Terra Firma founder Guy Hands said yesterday Western banks will be supplanted by sovereign wealth funds as lenders to private equity, according to UK newspaper Financial Times.
[The Abu Dhabi Investment Authority] “will effectively replace Wall Street.
Hands and other executives said at the SuperReturn conference in Munich yesterday they expected banks to cut back on loans to buyout firms for 18 to 24 months as they attempt to syndicate the $200 billion of unsyndicated leveraged buyout debt, according to the FT.
Hands said sovereign wealth fund the Abu Dhabi Investment Authority “will effectively replace Wall Street”.
Other executives believed alternative sources of capital would also be available.
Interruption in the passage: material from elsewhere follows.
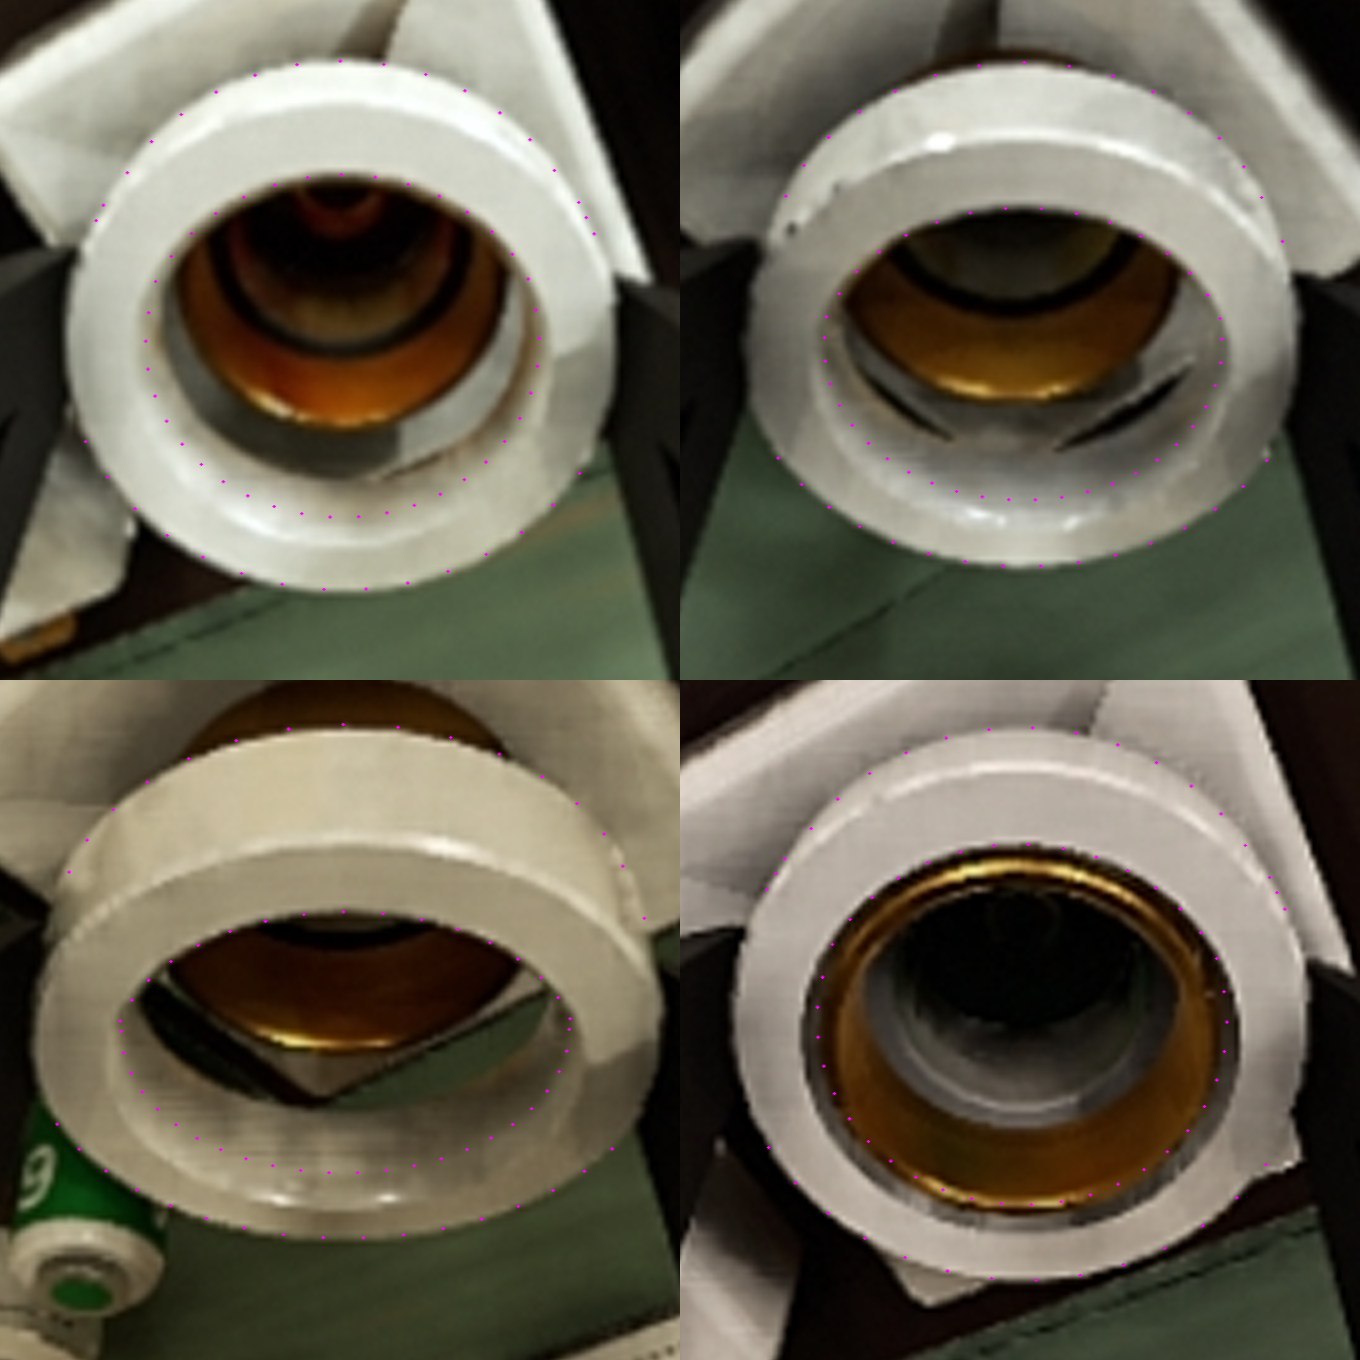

David Rubenstein said: “One thing you can say about business is whenever there is a vacuum, people go in to fill it.” He said he expected to see more alternative debt financing from sovereign funds, public pension funds, hedge funds and mutual funds.
David Bonderman, head of TPG Capital, said: “Banks have become a much less important provider of debt, less so in Europe, but notably in the US.” Bonderman said less than 20 percent of US leveraged buyout debt was held by banks.
But Rubenstein also said he believed banks would come back and alternative investors would be edged out by the banks providing cheaper debt. “I don't think you'll see them in this for the long term, as the returns are not attractive enough.”
Mark Spinner, head of private equity at UK law firm Eversheds said in a statement: “The availability of sovereign wealth funds and other alternative debt sources, particularly from the Middle East, is only the tip of the iceberg.” He said Middle Eastern investors are expanding generally far beyond infrastructure and real estate to buy in the still active buyout mid-market.